Practices are highly structured. After death, the body is prepared with a white kimono and items for the afterlife journey. A wake (tsuya) and funeral follow, led by a Buddhist priest who chants sutras and bestows a posthumous Buddhist name (kaimyō). Cremation is universal (over 99.97% of cases), followed by a bone-picking ceremony where family members transfer remains to an urn using chopsticks. Ashes go into a family grave (haka), with space for offerings. Memorials occur on the 7th and 49th days, then annually, including Obon, a summer festival when families welcome ancestral spirits home with food, lanterns, and dances.

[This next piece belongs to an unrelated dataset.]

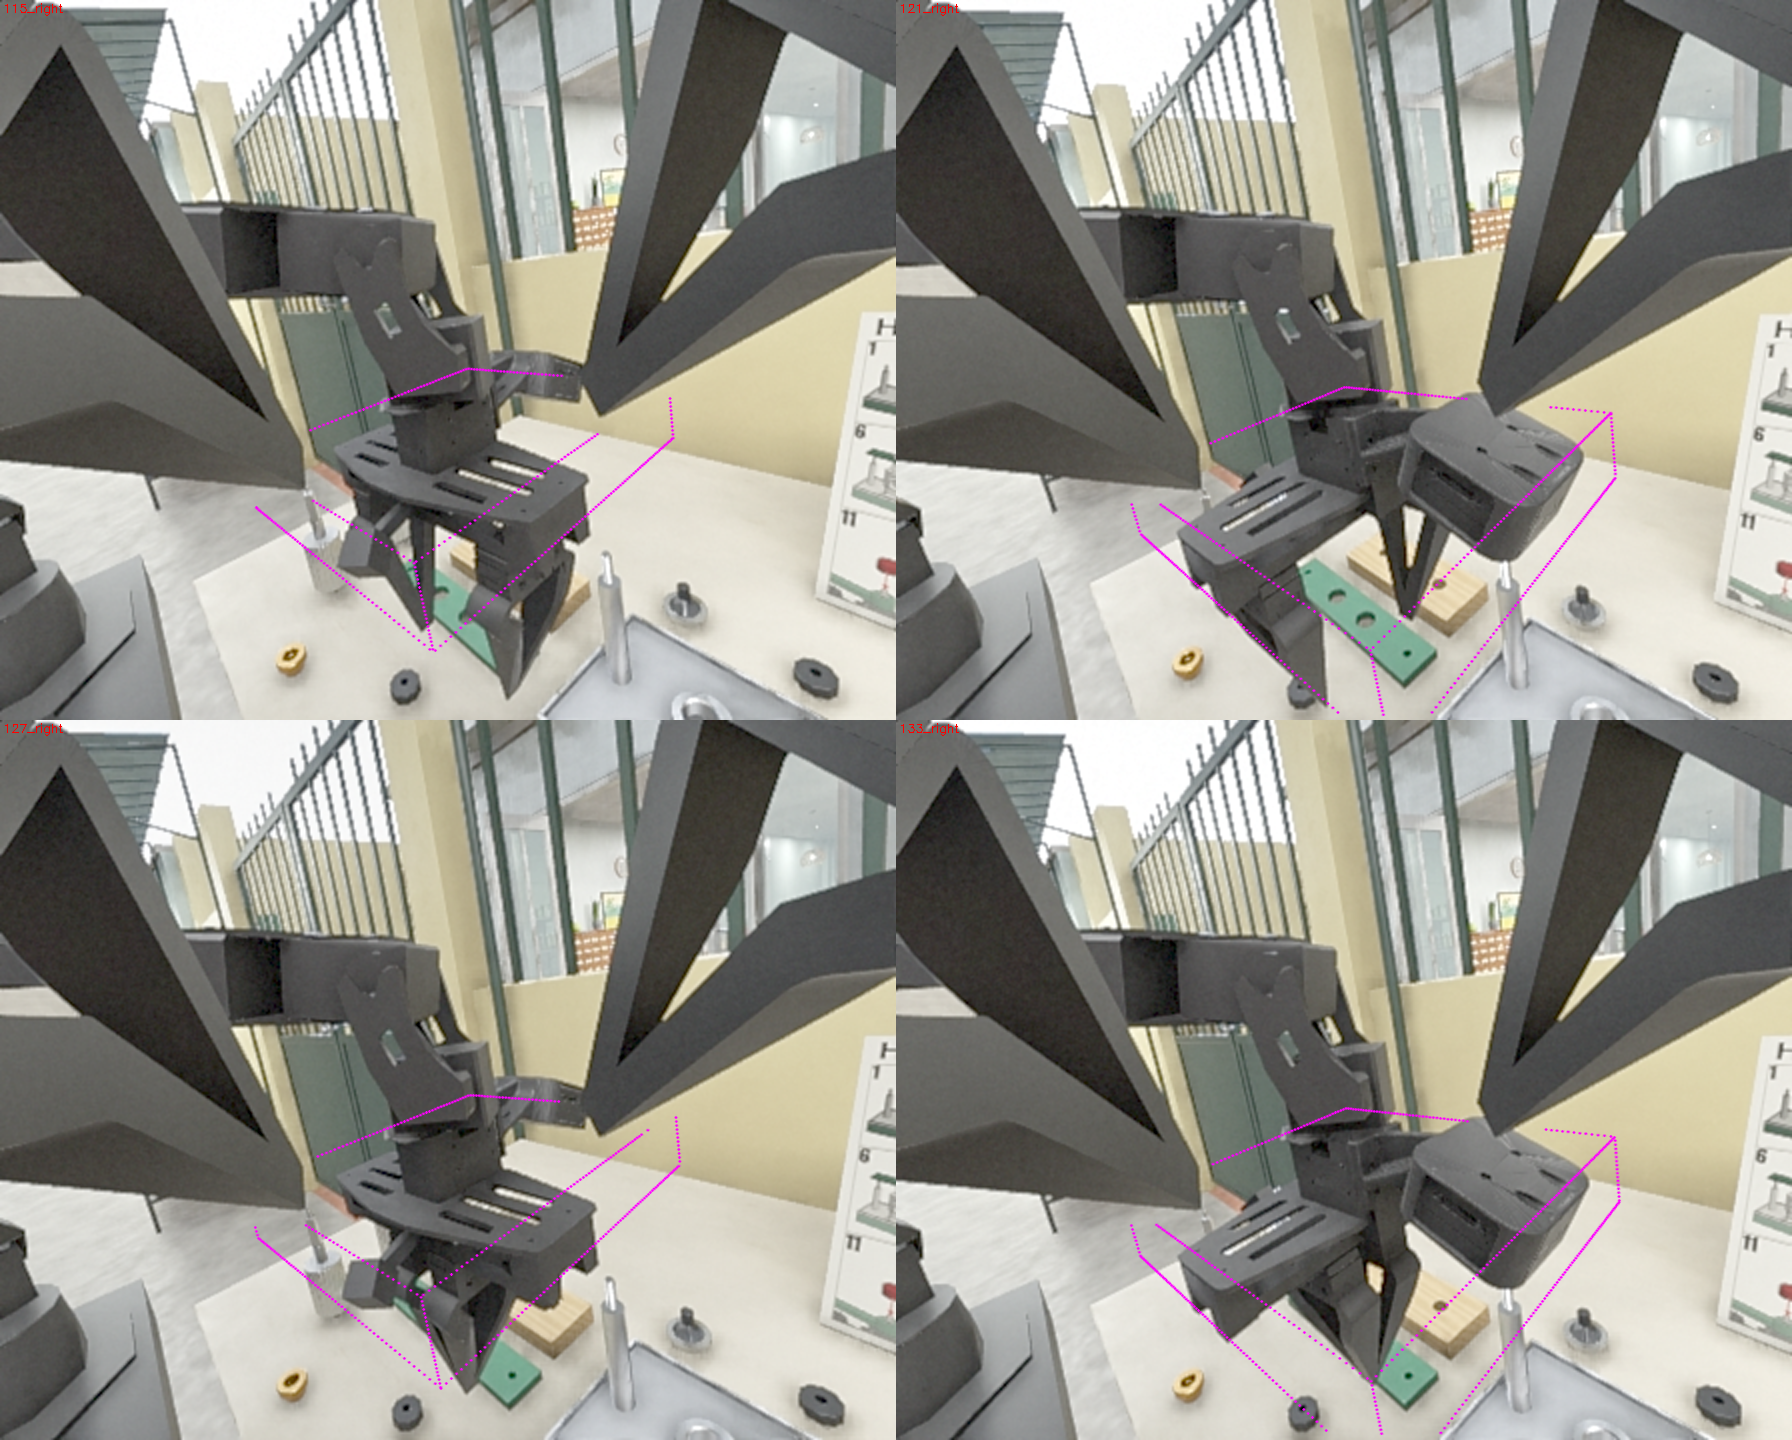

Most homes maintain a butsudan (Buddhist altar) for daily offerings, fulfilling gimu, the moral debt children owe parents. These rituals comfort the living by keeping ancestors connected and protective. Modern challenges include hospital deaths (preferred less than home for dignity) and organ donation tensions, since the body should remain intact until cremation. Overall, death is not hidden but ritualized to ensure a peaceful transition and continued family bonds.
Intercultural Communication Advice for an NGO Healthcare Worker in Japan
If your friend joins an NGO doing healthcare work in Japan, success requires cultural humility and adapting to high-context, indirect communication. Japanese interactions prioritize harmony (wa), saving face, and hierarchy qualities that can clash with direct Western styles.
With patients: Listen more than you speak. Silence usually signals thoughtful processing, not disagreement. Avoid blunt bad news (“You have X months left”); frame it gently (“Treatment options are challenging, but let’s explore what supports you best”). Ask open questions about traditional practices, “Are you using any Kampo or home remedies we should coordinate with?” and involve family, as decisions are often collective. Respect modesty (draping, same-gender providers when possible) and use “Easy Japanese” (simple vocabulary, short sentences) or visuals if there are language barriers. Build trust slowly through small talk about the weather or family before clinical topics. Never rush.
With co-workers: Observe hierarchy, address seniors formally, and use nemawashi (private pre-discussion) before group meetings to gain buy-in. Public criticism embarrasses everyone, so offer feedback privately and positively. Show humility by asking questions rather than assuming expertise; phrases like “I’m still learning, what are your thoughts?” go far. Non-verbals also matter: bow slightly when greeting, maintain soft eye contact, and mirror a calm demeanor.
Overall, start with observation: watch how local staff interact, and consider basic Japanese phrases or cultural training. Frame your role as collaborative, not corrective.